Palermo doveva diventarlo già lo scorso 19 marzo, Musumeci stesso era stato informato ed è stato sentito tirare un respiro di sollievo quando Razza gli ha detto che l’incidenza era inferiore. Numeri cambiati in corso d’opera. I pm però scrivono che per davvero Musumeci può dire che tutto è avvenuto a sua insaputa. Le intercettazioni sono il cuore dell’inchiesta per la quale sono finiti ai domiciliari la dirigente del Dipartimento Regionale per le Attività Sanitarie e Osservatorio Epidemiologico, Letizia Di Liberti, deus ex machina (per lei i pm avevano chiesto il carcere), proprio lei che aveva firmato una direttiva alle Asp siciliane evidenziando che non trasmettere i dati correttamente avrebbe costituito grave omissione, e due suoi collaboratori, Emilio Madonia e Salvo Cusimano, peraltro suo nipote. Ogni giorno per ordine della Di Liberti c’erano dei numeri da non superare, delle soglie da rispettare, così come lei stessa concordava col suo assessore Razza, privato di buon mattino dai militari del Nas del suo telefonino. Indagati sono anche il suo vice capo di gabinetto Ferdinando Croce e il funzionario che operava al server, Mario Palermo.

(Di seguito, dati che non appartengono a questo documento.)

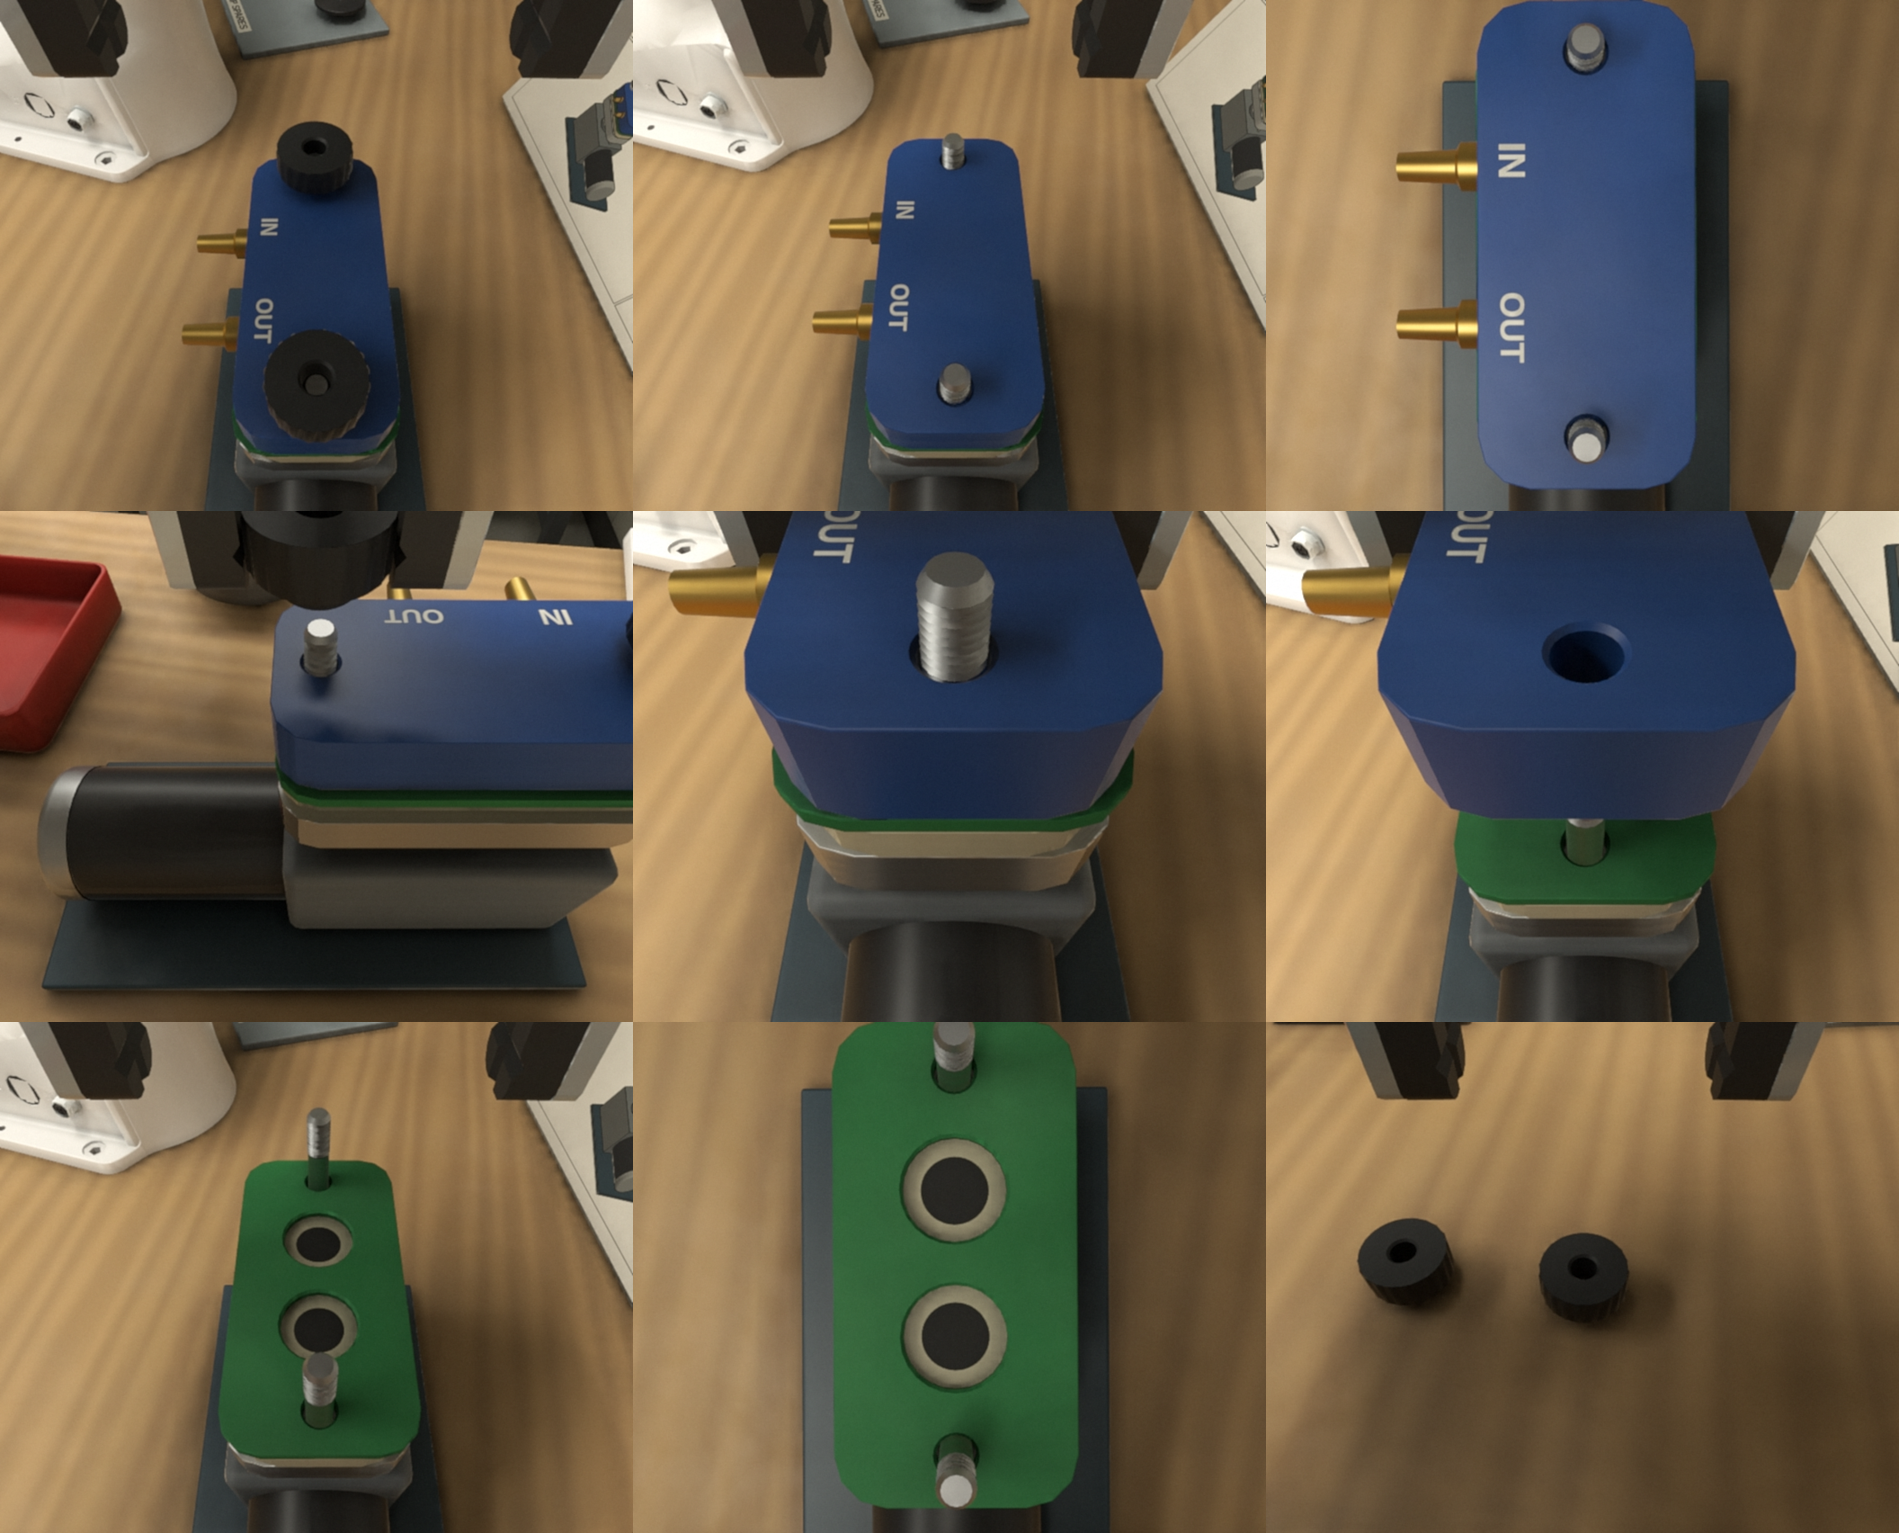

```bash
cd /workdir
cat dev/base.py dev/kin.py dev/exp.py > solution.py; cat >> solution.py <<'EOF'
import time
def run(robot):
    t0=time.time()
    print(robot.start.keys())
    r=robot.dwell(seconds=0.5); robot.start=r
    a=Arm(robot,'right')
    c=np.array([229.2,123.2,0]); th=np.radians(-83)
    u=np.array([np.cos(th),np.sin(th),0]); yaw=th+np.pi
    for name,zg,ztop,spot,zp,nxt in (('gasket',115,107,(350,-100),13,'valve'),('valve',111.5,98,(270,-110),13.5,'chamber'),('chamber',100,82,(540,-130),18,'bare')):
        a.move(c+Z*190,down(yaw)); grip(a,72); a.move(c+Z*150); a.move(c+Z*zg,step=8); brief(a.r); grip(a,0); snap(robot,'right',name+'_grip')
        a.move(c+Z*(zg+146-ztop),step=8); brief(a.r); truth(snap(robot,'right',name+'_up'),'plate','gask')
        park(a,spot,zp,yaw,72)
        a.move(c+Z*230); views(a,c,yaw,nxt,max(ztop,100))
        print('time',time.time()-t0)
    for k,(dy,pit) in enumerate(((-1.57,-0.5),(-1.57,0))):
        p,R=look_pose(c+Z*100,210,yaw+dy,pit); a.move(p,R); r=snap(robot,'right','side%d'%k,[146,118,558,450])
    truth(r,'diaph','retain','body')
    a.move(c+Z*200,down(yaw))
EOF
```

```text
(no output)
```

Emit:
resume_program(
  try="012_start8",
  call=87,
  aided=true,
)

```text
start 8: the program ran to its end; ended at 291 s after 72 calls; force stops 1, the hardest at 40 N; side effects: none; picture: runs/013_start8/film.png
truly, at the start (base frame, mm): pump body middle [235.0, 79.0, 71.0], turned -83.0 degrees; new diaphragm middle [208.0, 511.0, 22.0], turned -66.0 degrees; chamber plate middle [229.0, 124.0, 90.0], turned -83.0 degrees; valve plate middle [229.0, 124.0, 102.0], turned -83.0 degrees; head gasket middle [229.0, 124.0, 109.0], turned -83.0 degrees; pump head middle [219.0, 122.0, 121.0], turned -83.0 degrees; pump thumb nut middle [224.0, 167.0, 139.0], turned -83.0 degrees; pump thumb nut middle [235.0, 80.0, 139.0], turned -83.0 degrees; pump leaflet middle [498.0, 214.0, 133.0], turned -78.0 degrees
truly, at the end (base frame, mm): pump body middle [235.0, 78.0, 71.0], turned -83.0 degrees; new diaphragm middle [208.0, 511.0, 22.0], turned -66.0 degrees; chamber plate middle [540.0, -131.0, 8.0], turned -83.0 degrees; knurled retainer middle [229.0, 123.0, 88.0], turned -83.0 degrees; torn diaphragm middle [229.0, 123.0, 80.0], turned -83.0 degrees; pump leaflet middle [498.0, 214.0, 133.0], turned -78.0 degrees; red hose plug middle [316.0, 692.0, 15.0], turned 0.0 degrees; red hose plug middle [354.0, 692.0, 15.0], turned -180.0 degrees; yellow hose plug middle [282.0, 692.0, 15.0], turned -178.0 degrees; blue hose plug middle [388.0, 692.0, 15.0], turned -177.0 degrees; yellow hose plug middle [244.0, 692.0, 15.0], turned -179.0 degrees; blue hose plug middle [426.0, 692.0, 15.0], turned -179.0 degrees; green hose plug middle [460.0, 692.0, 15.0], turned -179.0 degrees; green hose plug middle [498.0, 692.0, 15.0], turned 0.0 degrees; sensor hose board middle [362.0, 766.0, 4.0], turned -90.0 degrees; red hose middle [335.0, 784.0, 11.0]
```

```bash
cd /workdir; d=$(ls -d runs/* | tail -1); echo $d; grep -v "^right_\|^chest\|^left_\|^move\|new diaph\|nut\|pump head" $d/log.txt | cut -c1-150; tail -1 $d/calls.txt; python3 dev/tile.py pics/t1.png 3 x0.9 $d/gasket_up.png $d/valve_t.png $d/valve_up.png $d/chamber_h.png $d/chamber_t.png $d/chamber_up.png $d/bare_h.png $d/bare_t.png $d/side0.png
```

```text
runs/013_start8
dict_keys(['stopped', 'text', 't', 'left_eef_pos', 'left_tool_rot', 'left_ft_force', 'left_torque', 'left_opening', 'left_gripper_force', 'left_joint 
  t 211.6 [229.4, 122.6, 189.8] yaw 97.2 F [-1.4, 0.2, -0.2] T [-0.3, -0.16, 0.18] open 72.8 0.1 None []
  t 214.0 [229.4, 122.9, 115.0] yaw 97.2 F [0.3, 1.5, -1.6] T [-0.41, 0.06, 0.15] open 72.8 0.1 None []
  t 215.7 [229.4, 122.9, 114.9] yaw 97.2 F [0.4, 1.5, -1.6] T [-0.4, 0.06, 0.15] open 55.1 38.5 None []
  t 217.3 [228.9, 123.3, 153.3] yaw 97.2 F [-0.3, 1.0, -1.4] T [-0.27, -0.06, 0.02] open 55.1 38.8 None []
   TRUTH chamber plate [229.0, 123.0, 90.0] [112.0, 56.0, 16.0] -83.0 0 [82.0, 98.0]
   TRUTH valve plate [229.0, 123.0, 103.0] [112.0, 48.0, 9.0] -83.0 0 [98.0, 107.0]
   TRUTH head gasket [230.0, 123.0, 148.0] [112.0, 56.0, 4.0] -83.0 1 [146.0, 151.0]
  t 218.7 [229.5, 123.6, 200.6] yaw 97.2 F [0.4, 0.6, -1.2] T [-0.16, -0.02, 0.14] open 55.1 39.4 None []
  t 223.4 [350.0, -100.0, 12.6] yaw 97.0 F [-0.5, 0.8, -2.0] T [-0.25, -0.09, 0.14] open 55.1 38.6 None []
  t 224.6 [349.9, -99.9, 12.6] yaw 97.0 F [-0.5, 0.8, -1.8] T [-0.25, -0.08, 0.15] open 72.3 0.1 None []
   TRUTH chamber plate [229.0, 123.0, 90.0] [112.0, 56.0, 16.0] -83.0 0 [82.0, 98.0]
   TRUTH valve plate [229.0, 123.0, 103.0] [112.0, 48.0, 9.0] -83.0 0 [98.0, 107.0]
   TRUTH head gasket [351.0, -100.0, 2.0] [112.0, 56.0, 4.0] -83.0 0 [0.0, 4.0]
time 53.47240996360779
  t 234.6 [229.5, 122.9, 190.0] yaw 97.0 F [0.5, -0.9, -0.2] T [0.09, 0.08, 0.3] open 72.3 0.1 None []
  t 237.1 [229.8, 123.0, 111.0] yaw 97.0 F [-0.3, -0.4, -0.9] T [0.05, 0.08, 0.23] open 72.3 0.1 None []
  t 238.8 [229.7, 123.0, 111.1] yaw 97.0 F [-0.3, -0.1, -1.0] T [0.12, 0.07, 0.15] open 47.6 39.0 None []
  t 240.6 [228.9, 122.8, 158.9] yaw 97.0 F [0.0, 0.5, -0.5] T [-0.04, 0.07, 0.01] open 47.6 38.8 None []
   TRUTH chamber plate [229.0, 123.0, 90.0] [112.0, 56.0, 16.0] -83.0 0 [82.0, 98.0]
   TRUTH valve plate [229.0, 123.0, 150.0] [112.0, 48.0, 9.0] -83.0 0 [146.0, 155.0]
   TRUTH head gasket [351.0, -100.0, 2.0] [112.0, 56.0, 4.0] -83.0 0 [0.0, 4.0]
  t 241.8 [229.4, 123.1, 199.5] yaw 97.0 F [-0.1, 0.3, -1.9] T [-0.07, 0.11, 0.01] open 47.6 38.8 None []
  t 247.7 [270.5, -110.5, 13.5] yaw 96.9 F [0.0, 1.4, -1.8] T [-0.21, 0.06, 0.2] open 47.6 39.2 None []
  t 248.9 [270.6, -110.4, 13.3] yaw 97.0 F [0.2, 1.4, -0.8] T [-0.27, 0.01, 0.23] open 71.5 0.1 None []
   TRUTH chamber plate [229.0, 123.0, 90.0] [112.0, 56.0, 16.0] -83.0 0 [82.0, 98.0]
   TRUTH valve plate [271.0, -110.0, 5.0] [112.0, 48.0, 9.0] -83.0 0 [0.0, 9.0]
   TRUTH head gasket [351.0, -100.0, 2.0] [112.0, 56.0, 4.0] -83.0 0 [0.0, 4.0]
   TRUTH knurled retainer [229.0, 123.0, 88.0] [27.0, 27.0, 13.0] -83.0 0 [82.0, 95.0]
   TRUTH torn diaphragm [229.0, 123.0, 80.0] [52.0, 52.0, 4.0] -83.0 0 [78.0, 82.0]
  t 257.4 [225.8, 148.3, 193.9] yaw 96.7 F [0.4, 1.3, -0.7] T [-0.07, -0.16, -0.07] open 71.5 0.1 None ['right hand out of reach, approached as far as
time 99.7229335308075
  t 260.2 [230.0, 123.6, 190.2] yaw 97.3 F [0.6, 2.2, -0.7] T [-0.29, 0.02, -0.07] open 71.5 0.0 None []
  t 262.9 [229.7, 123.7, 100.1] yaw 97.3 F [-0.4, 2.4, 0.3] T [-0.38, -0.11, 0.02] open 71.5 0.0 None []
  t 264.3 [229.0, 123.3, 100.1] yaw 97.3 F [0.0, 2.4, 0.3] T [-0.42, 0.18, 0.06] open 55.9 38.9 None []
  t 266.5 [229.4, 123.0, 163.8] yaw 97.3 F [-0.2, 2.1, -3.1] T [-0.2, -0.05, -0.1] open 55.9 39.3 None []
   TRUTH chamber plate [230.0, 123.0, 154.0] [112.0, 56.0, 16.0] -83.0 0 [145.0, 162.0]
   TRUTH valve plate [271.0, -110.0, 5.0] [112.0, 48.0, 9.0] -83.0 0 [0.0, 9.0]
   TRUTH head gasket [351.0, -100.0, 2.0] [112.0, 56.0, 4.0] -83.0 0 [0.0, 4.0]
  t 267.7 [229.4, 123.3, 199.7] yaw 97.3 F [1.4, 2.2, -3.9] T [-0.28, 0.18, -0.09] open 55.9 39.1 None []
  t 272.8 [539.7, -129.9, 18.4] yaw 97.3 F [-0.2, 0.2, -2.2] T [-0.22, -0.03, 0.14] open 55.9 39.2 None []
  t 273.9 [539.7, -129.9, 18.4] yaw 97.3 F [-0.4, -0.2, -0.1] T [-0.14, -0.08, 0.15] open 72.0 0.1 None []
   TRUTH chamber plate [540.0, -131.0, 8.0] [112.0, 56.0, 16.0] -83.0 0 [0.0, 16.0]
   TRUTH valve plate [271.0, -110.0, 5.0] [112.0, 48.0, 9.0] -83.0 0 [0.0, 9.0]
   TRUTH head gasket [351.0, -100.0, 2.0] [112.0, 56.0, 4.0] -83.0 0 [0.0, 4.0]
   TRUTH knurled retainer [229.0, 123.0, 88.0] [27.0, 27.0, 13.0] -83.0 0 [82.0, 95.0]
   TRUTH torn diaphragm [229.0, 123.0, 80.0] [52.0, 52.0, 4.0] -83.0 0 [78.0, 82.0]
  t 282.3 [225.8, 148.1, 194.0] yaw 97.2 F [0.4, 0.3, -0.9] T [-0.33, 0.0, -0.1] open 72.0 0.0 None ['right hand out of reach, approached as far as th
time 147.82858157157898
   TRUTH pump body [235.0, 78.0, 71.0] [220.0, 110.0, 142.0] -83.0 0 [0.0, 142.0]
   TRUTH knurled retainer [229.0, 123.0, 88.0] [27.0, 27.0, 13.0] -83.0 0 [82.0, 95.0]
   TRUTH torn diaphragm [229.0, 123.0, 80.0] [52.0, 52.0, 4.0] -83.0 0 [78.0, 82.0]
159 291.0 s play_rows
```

Ciò che emerge dalle intercettazioni è che a Palermo una vasta platea sarebbe stata a conoscenza che i report erano taroccati, tra i consapevoli spunta anche il nome del medico Renato Costa scelto a Palermo dal sindaco Orlando come commissario per l’emergenza. Il gip Brignone ha firmato le misure cautelari ma ha trasmesso per competenza le carte alla Procura di Palermo (cosa che avverrà entro i prossimi 20 giorni). In oltre 200 pagine il gip ha espresso un giudizio pesante: “i fatti risultano di straordinaria gravità e la consapevole e volontaria alterazione di elementi conoscitivi rilevanti non può essere revocata in dubbio…Uno scellerato disegno che ha colpito la popolazione isolana, l’alterazione dei numeri, anche quelli sui decessi, ha impedito l’adozione di misure di contenimento più severe ed efficaci contro la diffusione della pandemia nel territorio siciliano”. Ma il gip delinea anche scenari possibili. L’indagine non è conclusa ed è all’inizio. I provvedimenti cautelari sono scattati perchè c’era da fermare quegli scellerati comportamenti, ma c’è da indagare. “La complessiva vicenda oggetto del presente procedimento necessita di ulteriori approfondimenti per individuare tutti i soggetti coinvolti e le falsità commesse…si rende necessaria l’acquisizione di tutta la documentazione rilevante, che consentirà di ricostruire compiutamente la catena dei falsi, rispetto alla quale le incolpazioni in esame costituiscono ragionevolmente solo un quadro parziale…è da ritenere che lo spettro accusatorio più che stringersi è destinato ad allargarsi”. Infine il gip ritiene che esista chi fuori dallo scenario penale abbia colpe di carattere morale.
Sostegno a Razza è arrivato dalla maggioranza che sostiene il Governo regionale e la stessa Giunta di Governo ha difeso l’ex assessore, “un uomo perbene”. Le opposizioni attaccano, il Pd ricorda le 50 interrogazioni sull’emergenza rimaste senza risposta, il presidente dell’ antimafia, Claudio Fava ha ricordato che mentre venivano truccati i numeri, Musumeci e Razza attaccavano il Governo Conte dicendo che le “furbizie non pagano”. Appunto viene da dire.